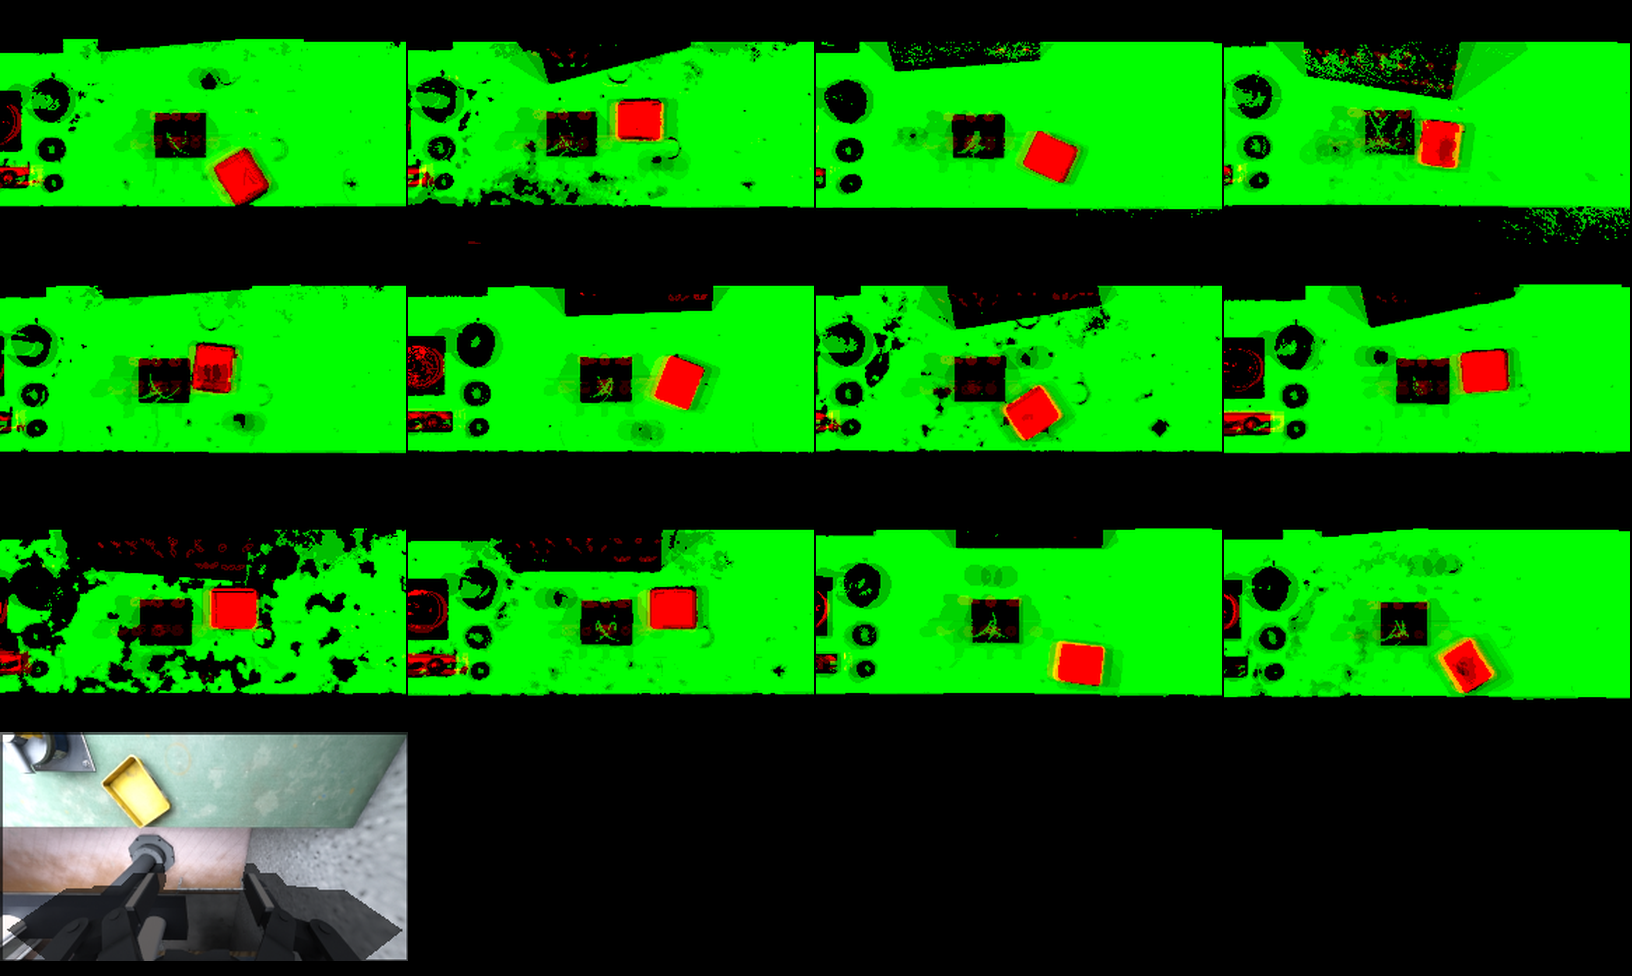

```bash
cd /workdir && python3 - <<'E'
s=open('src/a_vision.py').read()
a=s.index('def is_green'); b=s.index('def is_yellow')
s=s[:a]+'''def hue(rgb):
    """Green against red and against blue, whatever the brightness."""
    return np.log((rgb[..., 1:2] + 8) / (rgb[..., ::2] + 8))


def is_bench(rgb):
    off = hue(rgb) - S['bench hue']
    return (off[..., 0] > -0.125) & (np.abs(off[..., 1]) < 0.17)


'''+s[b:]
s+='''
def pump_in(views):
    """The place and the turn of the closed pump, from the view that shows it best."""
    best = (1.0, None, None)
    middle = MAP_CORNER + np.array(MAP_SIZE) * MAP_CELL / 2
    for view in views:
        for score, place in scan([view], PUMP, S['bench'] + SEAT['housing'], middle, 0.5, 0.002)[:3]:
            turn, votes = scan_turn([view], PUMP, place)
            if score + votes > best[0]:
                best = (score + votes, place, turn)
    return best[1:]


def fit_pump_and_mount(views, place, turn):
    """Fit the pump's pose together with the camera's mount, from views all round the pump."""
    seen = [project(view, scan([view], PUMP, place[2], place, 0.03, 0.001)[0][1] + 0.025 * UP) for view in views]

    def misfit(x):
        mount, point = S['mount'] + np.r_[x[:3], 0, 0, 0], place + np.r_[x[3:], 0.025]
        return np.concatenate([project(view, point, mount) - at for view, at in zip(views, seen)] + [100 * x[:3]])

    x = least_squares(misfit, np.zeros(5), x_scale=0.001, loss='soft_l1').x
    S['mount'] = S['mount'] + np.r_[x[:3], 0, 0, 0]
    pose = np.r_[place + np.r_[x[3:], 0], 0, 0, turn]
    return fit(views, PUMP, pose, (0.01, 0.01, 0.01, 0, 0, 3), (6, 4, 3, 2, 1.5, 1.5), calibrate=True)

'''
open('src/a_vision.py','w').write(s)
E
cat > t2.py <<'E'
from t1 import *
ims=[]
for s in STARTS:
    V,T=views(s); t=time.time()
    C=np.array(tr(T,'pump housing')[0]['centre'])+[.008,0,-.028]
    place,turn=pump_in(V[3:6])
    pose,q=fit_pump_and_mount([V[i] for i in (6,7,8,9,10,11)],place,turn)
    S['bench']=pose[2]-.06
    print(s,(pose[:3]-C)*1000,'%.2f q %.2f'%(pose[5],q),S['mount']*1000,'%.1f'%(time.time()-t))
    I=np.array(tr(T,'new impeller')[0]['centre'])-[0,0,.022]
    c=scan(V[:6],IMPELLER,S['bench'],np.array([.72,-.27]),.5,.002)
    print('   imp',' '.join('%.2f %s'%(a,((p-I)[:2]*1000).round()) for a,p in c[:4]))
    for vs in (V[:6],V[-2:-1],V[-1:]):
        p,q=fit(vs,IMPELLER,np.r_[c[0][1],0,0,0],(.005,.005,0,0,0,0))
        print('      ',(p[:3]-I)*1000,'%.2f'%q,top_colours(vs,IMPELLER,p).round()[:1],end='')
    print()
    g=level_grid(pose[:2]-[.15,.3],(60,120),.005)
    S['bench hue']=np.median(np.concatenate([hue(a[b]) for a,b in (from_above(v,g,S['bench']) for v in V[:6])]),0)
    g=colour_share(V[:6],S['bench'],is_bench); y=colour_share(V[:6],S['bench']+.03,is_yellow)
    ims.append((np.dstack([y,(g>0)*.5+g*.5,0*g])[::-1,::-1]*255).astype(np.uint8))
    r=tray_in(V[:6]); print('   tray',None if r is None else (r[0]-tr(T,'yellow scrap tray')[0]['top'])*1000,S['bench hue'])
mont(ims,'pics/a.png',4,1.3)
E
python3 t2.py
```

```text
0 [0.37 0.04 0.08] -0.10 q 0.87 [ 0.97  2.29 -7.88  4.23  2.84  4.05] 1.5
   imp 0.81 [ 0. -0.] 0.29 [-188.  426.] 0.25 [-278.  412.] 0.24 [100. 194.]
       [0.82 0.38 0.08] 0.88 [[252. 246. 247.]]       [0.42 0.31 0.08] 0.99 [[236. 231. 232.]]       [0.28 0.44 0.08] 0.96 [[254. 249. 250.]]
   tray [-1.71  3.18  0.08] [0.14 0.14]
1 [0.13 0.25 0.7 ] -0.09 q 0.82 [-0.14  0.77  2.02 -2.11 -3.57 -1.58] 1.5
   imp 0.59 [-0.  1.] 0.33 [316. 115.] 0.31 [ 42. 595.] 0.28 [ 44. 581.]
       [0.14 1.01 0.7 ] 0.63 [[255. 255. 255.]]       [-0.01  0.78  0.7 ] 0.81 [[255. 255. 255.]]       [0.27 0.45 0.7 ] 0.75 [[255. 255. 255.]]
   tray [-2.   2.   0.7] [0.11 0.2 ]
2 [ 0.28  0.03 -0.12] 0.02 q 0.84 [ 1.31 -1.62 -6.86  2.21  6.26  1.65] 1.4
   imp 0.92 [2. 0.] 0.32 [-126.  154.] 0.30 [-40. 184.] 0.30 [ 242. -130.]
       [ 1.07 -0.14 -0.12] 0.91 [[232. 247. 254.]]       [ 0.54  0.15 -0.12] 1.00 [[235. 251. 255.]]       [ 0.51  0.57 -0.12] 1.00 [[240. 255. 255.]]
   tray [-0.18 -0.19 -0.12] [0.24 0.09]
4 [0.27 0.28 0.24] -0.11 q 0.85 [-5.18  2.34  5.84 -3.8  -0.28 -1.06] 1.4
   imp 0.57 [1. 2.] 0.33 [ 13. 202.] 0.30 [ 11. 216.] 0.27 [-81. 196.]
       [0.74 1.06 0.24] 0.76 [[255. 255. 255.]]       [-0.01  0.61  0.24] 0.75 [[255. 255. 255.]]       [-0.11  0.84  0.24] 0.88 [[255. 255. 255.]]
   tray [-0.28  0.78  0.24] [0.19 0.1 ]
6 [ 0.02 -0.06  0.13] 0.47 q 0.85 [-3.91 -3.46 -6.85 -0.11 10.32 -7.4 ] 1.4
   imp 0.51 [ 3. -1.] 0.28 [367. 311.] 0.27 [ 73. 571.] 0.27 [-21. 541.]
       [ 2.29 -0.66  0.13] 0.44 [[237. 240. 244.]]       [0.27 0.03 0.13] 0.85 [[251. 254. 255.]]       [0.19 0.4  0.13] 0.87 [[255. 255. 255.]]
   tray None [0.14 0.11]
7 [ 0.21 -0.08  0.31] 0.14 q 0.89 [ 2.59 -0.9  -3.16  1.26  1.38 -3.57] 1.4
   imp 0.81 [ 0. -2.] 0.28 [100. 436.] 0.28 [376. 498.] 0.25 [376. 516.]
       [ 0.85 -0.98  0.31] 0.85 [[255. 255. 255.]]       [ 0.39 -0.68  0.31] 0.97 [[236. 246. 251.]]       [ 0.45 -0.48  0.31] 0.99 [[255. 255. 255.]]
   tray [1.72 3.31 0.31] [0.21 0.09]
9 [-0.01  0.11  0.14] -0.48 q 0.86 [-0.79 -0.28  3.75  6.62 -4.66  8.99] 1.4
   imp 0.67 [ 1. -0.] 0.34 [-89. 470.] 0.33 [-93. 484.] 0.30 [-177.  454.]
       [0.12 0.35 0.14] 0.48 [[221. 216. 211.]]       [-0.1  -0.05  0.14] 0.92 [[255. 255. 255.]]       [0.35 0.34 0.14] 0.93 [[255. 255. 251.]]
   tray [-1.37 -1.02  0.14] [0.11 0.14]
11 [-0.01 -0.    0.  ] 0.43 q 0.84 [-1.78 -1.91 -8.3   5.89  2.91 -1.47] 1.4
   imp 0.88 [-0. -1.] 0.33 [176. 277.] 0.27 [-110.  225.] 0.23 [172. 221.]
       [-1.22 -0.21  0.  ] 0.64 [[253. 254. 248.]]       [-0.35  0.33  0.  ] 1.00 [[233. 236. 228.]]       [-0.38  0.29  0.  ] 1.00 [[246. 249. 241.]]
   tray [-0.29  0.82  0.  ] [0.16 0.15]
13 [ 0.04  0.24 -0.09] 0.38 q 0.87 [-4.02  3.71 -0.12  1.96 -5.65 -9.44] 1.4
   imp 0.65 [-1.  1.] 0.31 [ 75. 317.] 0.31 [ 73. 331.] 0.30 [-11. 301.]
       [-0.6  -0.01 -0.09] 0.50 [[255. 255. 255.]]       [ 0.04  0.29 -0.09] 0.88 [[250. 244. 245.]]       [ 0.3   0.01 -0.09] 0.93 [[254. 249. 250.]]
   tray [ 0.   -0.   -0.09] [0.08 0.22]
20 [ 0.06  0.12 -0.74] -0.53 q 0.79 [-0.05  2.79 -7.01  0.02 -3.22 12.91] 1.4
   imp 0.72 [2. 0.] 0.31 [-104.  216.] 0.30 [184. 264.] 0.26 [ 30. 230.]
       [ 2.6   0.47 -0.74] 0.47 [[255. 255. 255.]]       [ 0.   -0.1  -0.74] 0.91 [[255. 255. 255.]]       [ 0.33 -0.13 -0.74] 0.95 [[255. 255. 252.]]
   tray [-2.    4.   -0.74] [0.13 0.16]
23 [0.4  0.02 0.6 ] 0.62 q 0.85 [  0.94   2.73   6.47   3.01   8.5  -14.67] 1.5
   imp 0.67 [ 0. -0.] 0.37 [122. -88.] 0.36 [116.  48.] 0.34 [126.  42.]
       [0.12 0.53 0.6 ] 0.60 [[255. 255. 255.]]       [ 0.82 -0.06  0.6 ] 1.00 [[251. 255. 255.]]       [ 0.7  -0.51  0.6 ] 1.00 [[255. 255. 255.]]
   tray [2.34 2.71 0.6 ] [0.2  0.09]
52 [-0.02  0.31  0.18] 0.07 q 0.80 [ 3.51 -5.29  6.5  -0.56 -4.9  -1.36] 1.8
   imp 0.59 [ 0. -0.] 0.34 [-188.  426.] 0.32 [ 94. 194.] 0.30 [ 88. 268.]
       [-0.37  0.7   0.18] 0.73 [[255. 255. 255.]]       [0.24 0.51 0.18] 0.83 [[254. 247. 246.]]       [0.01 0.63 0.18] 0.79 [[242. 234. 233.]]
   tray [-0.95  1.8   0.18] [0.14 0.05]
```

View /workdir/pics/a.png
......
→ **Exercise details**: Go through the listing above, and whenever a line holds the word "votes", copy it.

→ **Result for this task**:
            turn, votes = scan_turn([view], PUMP, place)
            if score + votes > best[0]:
                best = (score + votes, place, turn)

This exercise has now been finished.